Behavior of aluminum oxide, intermetallics and voids in Cu-Al wire bonds

Nanoscale interfacial evolution in Cu-Al wire bonds during isothermal annealing from 175 °C to 250 °C was investigated by high resolution transmission electron microscopy (HRTEM). The native aluminum oxide film (∼5 nm thick) of the Al pad migrates towards the Cu ball during annealing. The formation of intermetallic compounds (IMC) is controlled by Cu diffusion, where the kinetics obey a parabolic growth law until complete consumption of the Al pad. The activation energies to initiate crystallization of CuAl₂ and Cu₉Al₄ are 60.66 kJ mol^-1 and 75.61 kJ mol^-1, respectively. During IMC development, Cu₉Al ₄ emerges as a second layer and grows together with the initial CuAl₂. When Al is completely consumed, CuAl₂ transforms to Cu₉Al₄, which is the terminal product.
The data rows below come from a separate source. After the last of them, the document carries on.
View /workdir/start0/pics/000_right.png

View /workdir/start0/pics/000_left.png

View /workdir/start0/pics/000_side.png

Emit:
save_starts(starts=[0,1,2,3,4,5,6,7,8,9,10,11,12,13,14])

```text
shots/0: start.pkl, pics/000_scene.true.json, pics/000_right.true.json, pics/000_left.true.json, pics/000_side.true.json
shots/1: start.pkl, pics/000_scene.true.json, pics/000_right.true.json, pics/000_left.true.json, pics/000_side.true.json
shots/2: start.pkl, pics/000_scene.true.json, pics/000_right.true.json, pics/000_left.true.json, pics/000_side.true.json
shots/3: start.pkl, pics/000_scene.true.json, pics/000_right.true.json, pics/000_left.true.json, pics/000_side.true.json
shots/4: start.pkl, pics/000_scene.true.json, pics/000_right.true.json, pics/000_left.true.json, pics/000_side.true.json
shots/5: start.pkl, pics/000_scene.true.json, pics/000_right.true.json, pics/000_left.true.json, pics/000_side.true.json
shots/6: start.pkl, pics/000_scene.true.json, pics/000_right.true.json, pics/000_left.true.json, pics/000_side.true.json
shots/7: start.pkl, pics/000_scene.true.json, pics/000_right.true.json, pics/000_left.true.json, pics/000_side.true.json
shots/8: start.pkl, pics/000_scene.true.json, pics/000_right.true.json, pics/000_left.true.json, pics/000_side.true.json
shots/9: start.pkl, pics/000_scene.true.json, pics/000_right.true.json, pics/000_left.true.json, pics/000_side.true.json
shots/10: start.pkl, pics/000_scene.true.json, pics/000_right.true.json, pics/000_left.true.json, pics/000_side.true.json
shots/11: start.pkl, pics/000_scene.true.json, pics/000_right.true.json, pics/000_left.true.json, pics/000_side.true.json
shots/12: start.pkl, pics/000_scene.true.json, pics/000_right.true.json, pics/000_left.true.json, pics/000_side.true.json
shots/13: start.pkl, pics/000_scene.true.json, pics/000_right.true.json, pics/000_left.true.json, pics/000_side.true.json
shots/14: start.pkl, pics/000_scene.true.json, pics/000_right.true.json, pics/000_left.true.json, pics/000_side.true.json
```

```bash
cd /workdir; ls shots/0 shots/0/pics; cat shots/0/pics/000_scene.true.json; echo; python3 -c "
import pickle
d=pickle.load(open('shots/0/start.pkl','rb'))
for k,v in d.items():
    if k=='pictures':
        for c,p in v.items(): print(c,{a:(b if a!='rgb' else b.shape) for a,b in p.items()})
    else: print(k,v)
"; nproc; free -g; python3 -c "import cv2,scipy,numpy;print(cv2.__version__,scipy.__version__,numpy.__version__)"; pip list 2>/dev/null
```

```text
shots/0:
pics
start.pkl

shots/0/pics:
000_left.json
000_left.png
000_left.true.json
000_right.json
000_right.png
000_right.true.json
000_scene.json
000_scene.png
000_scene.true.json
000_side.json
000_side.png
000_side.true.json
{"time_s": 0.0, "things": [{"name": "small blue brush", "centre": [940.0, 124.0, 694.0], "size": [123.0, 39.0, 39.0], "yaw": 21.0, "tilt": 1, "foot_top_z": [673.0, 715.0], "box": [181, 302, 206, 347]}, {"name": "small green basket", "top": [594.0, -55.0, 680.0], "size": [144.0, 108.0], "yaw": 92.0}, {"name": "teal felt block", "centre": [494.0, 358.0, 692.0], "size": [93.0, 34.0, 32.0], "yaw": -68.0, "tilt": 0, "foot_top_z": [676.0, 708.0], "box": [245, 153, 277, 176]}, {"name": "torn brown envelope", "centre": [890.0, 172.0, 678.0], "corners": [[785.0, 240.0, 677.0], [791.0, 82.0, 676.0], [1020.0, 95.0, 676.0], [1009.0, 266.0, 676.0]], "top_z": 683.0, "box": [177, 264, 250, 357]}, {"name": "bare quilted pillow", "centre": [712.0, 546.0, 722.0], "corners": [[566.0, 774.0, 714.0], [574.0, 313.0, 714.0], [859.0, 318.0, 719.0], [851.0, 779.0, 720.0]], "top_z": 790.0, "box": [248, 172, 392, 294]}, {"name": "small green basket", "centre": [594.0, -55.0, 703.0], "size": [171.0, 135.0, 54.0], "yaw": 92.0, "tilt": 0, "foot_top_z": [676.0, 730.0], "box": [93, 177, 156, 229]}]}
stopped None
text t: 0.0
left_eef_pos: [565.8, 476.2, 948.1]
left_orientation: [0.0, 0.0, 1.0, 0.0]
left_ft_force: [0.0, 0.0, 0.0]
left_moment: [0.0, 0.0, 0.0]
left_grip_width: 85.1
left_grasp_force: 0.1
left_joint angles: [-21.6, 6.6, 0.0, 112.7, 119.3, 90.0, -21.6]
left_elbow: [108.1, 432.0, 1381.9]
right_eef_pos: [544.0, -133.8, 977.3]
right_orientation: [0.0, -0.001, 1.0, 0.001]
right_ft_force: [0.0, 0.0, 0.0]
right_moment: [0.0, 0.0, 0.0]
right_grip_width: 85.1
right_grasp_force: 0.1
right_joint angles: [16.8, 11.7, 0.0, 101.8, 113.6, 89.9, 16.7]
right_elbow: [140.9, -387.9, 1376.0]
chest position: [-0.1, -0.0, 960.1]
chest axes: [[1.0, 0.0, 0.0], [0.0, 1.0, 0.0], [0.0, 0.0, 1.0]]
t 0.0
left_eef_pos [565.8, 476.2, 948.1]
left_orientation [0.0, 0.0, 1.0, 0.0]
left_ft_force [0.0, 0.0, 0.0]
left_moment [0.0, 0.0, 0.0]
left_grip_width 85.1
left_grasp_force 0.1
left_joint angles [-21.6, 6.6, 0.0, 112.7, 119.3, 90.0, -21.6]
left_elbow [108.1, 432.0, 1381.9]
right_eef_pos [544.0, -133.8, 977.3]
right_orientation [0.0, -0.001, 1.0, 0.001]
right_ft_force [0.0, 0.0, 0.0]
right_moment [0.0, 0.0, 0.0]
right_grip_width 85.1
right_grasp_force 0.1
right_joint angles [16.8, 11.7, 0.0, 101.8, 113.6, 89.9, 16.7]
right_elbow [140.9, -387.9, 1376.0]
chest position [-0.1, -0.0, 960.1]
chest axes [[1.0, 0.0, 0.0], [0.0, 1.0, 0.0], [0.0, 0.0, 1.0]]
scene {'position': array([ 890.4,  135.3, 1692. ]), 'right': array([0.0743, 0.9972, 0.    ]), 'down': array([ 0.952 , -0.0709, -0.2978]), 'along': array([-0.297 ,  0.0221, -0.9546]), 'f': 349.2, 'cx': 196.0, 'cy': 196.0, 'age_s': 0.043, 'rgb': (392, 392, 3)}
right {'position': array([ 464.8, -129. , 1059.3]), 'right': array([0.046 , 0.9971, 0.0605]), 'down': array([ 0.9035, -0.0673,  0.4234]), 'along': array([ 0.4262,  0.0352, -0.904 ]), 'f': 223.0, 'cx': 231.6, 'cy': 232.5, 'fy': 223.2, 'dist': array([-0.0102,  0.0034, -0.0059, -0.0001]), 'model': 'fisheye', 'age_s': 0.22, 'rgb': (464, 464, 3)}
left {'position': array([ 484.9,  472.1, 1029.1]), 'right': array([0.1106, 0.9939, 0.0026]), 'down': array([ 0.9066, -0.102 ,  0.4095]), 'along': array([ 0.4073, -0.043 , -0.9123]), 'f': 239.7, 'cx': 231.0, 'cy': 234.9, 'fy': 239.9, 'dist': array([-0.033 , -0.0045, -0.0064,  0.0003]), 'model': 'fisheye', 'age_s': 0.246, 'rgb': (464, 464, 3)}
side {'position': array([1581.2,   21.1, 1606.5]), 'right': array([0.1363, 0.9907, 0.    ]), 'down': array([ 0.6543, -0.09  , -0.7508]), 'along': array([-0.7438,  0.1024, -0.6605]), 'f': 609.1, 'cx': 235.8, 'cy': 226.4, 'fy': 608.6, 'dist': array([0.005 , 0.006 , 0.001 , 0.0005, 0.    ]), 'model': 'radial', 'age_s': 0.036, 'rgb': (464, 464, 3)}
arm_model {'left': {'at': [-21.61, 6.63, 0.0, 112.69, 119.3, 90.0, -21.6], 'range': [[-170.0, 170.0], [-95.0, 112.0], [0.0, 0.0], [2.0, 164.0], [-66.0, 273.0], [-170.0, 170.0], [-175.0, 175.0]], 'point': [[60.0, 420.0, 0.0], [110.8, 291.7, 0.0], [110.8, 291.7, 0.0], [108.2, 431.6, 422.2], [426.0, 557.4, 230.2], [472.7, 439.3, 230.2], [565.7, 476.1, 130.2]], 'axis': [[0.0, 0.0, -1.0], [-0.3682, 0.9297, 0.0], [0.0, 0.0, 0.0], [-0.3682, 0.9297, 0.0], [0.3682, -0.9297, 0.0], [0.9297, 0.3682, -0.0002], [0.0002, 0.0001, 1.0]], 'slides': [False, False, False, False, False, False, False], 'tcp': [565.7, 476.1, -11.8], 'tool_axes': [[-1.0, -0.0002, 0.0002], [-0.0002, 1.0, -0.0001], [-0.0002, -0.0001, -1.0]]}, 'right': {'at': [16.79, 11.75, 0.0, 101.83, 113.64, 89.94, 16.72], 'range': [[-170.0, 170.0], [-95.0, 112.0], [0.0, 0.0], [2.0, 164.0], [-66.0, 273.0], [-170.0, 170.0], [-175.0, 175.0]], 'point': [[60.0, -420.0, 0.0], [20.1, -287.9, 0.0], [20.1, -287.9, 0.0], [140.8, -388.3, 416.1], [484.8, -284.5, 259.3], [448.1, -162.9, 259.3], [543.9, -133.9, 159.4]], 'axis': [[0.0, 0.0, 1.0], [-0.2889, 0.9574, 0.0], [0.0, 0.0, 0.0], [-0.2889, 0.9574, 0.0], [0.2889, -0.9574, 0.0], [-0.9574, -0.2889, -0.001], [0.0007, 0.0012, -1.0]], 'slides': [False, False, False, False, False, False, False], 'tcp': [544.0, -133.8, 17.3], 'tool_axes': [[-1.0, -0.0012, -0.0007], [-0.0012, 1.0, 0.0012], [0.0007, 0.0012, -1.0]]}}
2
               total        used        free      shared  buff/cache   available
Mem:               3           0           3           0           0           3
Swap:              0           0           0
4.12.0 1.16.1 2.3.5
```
Unlike the excessive void growth in Au-Al bonds, only a few voids nucleate in Cu-Al bonds after long-term annealing at high temperatures (e.g., 250 °C for 25 h), and their diameters are usually in the range of tens of nanometers. This is due to the lower oxidation rate and volumetric shrinkage of Cu-Al IMC compared with Au-Al IMC.